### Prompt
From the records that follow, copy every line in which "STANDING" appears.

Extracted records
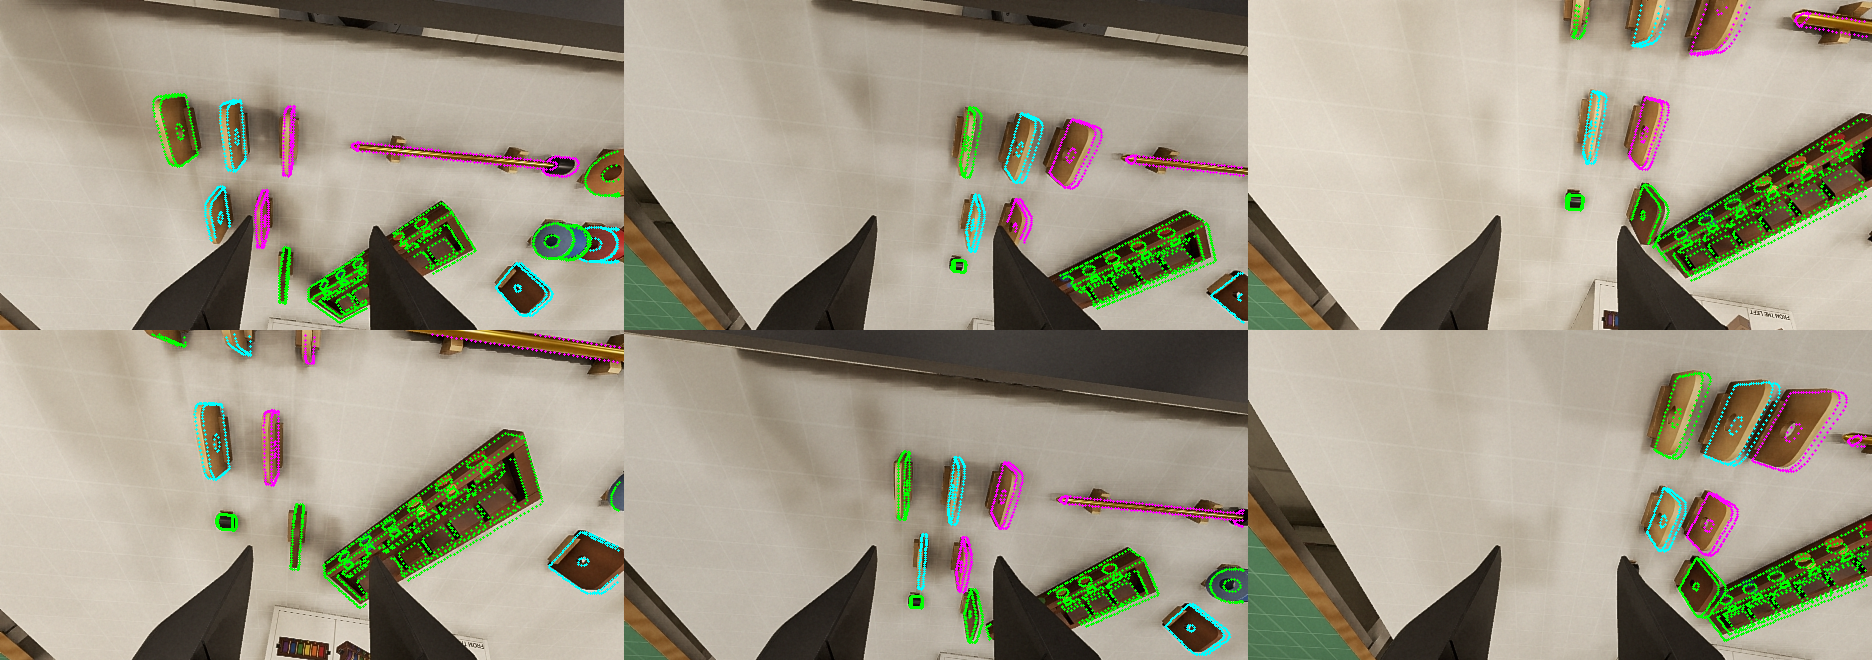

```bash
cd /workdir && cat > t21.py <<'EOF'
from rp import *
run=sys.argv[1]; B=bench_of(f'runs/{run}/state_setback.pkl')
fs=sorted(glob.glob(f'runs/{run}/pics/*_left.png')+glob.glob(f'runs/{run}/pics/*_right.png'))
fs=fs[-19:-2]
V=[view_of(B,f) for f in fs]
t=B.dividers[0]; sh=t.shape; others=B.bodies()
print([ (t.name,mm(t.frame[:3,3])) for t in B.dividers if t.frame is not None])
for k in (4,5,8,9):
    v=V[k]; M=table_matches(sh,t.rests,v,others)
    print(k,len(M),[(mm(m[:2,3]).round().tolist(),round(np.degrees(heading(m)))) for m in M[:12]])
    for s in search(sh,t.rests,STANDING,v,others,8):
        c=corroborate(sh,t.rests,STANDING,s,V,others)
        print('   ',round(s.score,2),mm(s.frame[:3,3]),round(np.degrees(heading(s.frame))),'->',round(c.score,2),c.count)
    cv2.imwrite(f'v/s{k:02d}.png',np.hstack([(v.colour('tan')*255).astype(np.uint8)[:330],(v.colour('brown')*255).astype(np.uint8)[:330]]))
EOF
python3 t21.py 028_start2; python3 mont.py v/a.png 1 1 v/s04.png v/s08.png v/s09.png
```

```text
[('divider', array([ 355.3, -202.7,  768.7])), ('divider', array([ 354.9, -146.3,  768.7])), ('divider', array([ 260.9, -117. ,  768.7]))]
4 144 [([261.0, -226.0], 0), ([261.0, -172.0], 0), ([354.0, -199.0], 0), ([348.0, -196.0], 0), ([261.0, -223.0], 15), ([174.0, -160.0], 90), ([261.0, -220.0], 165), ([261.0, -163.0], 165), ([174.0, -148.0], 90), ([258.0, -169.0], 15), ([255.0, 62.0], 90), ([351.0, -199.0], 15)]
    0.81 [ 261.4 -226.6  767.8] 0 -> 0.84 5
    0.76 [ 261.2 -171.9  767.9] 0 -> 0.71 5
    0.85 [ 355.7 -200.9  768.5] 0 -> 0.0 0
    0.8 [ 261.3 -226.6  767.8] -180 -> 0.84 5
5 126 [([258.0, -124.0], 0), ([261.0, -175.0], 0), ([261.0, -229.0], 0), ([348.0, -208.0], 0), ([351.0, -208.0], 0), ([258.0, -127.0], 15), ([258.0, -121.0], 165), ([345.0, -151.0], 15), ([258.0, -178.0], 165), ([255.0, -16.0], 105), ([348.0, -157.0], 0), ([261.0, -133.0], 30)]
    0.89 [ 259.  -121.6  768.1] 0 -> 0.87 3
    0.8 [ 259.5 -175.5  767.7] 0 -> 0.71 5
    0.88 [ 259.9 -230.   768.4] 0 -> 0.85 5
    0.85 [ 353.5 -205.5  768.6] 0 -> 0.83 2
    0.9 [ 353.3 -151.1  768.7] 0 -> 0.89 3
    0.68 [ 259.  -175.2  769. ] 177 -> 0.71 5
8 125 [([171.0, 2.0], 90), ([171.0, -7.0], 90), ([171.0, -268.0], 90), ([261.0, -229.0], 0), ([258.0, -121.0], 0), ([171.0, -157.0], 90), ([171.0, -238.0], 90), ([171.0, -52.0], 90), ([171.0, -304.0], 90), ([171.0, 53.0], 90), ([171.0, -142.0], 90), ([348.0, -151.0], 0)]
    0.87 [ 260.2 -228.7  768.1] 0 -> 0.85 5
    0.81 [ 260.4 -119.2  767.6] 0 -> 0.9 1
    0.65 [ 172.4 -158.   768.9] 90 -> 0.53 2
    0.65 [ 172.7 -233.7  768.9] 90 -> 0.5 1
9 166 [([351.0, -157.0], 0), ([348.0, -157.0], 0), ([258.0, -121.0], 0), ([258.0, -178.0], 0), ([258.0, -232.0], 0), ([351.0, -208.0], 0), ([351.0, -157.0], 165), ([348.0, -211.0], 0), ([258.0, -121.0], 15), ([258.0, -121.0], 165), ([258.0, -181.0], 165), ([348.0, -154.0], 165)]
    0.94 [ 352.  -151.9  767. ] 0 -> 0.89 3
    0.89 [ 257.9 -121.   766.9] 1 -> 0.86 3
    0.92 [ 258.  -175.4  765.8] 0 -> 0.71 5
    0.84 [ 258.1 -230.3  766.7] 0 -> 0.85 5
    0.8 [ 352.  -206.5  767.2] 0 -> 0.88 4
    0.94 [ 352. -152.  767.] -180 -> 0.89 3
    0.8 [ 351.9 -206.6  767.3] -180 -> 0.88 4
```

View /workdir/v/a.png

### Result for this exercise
    for s in search(sh,t.rests,STANDING,v,others,8):
        c=corroborate(sh,t.rests,STANDING,s,V,others)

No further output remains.